CT has been studied in various diseases [3641]. Maruko and associates reported that the CT was increased in patients with central serous chorioretinopathy and Vogt-Koyanagi-Harada disease; additionally, they showed a decrease in CT after treatment [39, 40]. Margolis and Spaide found a mean SFCT of 287 ± 76 μm in healthy subjects, with a significant negative correlation with age [42]. Manjunath and associates showed that the choroid is thinner at the nasal portion of the macula in normal eyes [43]. In the current study, the mean SFCT of patients with OSAS and the controls were 323.9 ± 91.7 and 337.97 ± 85.2 μm, respectively. Additionally, we found a rapid decrease in nasal direction and reaching 243.9 ± 71 μm in patients with OSAS and 246.7 ± 86.3 μm in controls at 2 mm from the fovea. These findings were compatible with recently published data related to CT [39, 40, 42, 43].

A structurally and functionally normal choroid is essential for retinal health. Whereas choroid may be investigated by B-scan USG and/or ICG, these techniques, however, have major limitations. The former has limited resolution and reproducibility, and the latter is an invasive technique with more qualitative than quantitative results. SD-OCT has the advantage of clear images of the choroid with high reproducibility [10]. Compared with conventional OCT, EDI technique has a higher penetration and, consequently, increased sensitivity for the posterior choroid and the sclera which allows visualization of the chorioscleral interface and microarchitecture [9].

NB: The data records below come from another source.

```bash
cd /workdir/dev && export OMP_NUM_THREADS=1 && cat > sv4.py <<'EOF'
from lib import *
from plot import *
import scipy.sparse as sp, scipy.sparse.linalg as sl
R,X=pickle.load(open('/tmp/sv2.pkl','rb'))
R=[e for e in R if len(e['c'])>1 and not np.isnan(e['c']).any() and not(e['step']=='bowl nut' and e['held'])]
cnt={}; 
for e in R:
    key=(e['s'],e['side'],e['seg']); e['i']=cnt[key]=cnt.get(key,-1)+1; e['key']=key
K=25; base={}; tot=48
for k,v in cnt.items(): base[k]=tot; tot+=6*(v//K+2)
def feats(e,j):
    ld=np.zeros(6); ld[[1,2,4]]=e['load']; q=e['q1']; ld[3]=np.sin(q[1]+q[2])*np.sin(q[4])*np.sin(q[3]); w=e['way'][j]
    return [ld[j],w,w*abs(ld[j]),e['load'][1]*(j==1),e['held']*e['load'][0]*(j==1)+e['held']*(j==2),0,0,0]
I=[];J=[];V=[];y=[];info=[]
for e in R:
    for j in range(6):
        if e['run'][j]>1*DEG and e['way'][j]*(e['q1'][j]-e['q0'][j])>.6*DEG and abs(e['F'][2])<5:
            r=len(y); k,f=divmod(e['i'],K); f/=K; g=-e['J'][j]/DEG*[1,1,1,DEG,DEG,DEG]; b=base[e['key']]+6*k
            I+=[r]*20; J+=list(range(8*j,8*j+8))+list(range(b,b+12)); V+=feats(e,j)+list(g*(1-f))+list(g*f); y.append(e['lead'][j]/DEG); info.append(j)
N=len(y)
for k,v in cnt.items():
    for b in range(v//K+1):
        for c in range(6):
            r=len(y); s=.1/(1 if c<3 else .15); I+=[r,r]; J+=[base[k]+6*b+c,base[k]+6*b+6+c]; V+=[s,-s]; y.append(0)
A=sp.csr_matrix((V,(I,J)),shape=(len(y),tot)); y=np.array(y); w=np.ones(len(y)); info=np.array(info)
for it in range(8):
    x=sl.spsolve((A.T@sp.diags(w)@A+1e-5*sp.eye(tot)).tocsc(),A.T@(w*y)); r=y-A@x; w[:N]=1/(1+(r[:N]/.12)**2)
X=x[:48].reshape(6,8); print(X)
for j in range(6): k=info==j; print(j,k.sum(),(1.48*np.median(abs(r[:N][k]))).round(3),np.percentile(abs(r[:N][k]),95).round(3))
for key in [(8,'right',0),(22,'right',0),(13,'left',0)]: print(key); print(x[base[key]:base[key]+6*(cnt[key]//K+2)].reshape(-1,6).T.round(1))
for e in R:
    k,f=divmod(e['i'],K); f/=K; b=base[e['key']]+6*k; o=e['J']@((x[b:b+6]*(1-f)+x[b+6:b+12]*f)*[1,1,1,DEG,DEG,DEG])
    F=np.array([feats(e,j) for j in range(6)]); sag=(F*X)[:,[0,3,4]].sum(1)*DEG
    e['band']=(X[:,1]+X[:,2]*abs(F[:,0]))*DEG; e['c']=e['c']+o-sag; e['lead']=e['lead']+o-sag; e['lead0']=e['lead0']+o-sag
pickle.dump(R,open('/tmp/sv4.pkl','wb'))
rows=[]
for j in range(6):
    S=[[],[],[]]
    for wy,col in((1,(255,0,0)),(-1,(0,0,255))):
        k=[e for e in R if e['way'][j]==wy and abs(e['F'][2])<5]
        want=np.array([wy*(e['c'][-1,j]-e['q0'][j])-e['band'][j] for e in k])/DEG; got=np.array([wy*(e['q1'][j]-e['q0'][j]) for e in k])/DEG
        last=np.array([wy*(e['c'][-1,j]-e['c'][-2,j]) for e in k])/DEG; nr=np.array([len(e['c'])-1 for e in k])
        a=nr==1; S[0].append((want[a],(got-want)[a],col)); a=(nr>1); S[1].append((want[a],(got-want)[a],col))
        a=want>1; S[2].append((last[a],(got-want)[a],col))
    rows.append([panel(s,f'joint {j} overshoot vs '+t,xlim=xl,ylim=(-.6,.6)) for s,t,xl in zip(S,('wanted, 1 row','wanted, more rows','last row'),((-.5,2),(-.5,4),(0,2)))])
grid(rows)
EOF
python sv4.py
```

Additionally, we evaluated interobserver variability of manual macular CT measurements in this study. The reproducibility of measurements was quite high. ICCs and CoVs of measurements were ranging between 0.93 and 0.97 and 26 and 33.5, respectively. These are consistent with recently published articles, which analyzed reproducibility and repeatability of manually measured CT by SD-OCT [8, 44, 45]. High variability between observers could influence the validity of the study. Therefore, intraobserver and/or interobserver variability should be documented in the manuscript as additional information.

In conclusion, we did not find any correlation between the severity of apnea (AHI) and CT. This is probably due to intact vascular endothelium in our patients. More severe OSAS may cause sympathetic activation and vascular endothelium damage. Further studies are warranted to clarify the effect of OSAS upon choroidal structure.